Now... what if you could accomplish the same objective as hoarding – controlling vast amounts of metals – but only using mines that are in production? And what if you could do so in a way that produces lots of cash flow, so that you could also introduce a reasonable amount of leverage in the deal? You can.
The "royalty" strategy is essentially a hoarding strategy – but using only operating mines and adding in leverage through sliding scale royalties. Royalty companies have the greatest business model I have ever seen. It's beautiful. Here's how it works...
The best-known royalty company is Royal Gold. Royal Gold raises money by selling shares and carries almost no debt. It invests that money directly in 23 different active gold mines. It also invests in 10 mines that are in development. And it puts a small amount of money into 80 different exploration projects. In return for its capital, Royal Gold gets a permanent royalty from the mines' production.
There are different types of royalties and percentages – all of them are listed in Royal Gold's annual report. The royalties go as high as 15% of production, but most of them are less than 5%. This business model allows Royal Gold to lock up decades worth of gold production at today's price. In addition, many of their royalty deals have a sliding scale based on the current spot price of gold. The higher the price of gold, the higher the royalty Royal Gold receives.

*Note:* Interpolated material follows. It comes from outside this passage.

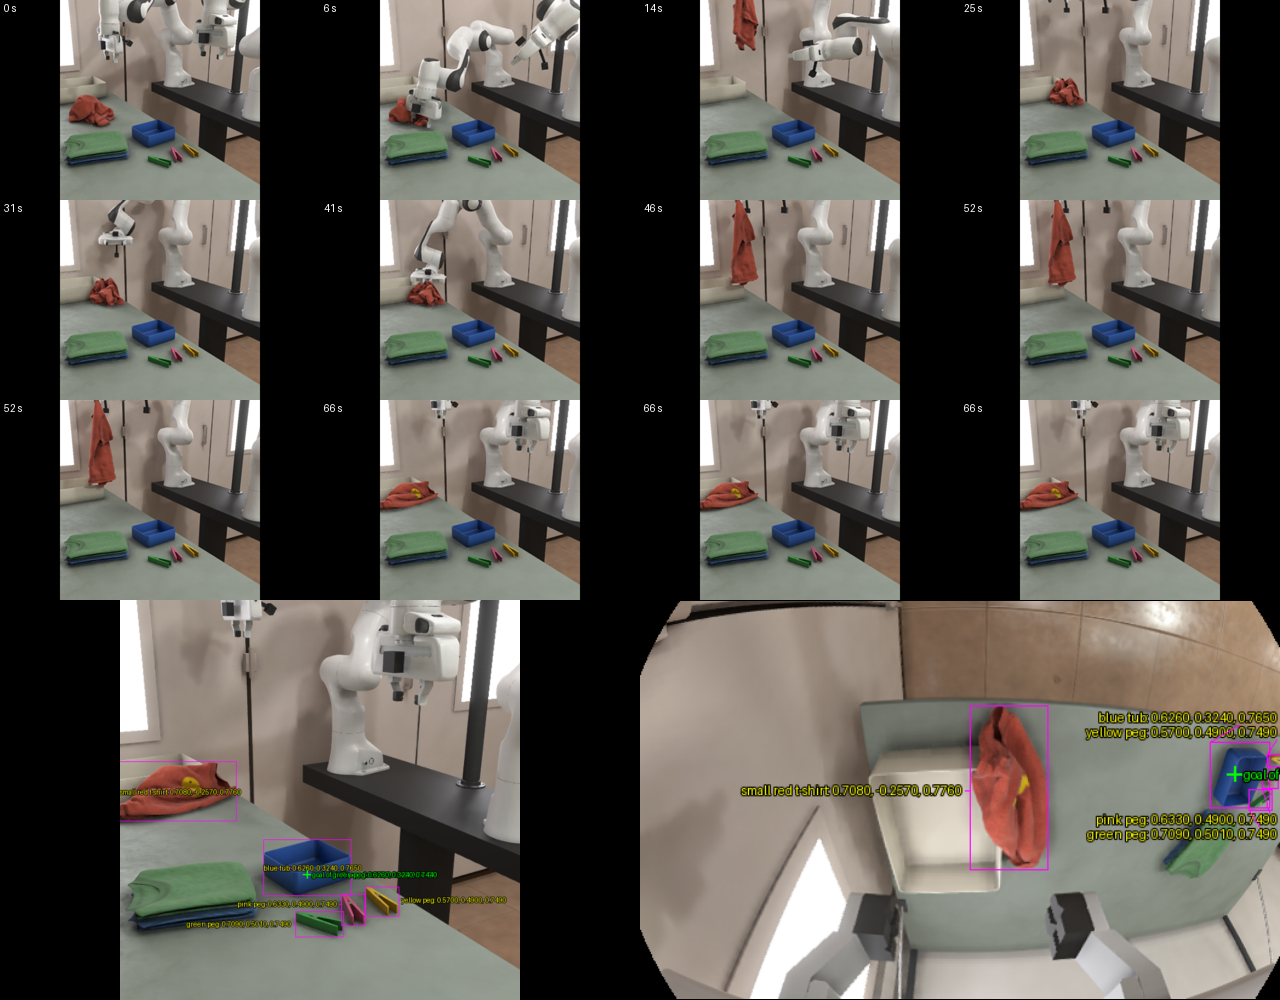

How well does this strategy work? It works so well it's hard to believe anyone invests in gold or silver in any other way. Look at the chart below. And consider this: Since inception, investors in Royal Gold have earned an unbelievable 179,300% on their investment. Yes, the numbers are right. In 1992, you could have bought Royal Gold for three cents per share. Its recent high price is more than $53. Even if you'd only invested $10,000 into Royal Gold, your grubstake would now be worth about 180 times more – almost $18 million. 
These kinds of investment returns are so large they seem implausible at best. How could these companies make so much money? The answer lies in our monetary system, not in the companies themselves. You see, the more money the Federal Reserve prints, the more demand rises for safer alternatives, like gold and silver.
These two strategies – hoarding and royalties – are designed to provide investors with the maximum leverage possible to the rising price of precious metals. As long as the Fed continues to print money, these strategies should continue to work. And if we're even close to right about a final breakdown of the world's paper money system, these kinds of companies will absolutely go to the moon.
There's one more factor to consider... Silver Standard and Royal Gold are both well known, multibillion-dollar companies today. While their shares will probably still outperform gold or silver during a bull market, it's unlikely investors are going to see the gigantic returns of the previous two decades in either company. They're simply too big and too well known now.
But... what if I could introduce you to the CEO of the next Royal Gold? Or what if I could put you at the deal table with Rick Rule and introduce you to the CEO of his newest hoarding company? What if you could get in on "the ground floor" with a royalty firm that's only now beginning its operations, where the market cap is still less than $100 million? I can do all of this for you... and more.
On April 5, you're invited to join our top resource analyst (Matt Badiali) and Rick Rule in a meeting with two mining industry CEOs. These men both head startup royalty/hoarding companies. They're following the same proven strategies that have made vast fortunes for precious metals investors over the last two decades. I'm confident they'll do it again.
If you believe, as I do, that it is unlikely the world's paper money system will survive the next decade, investing in these companies is probably the single best way to hedge all of your exposure to paper money – better than any other trade you could ever construct.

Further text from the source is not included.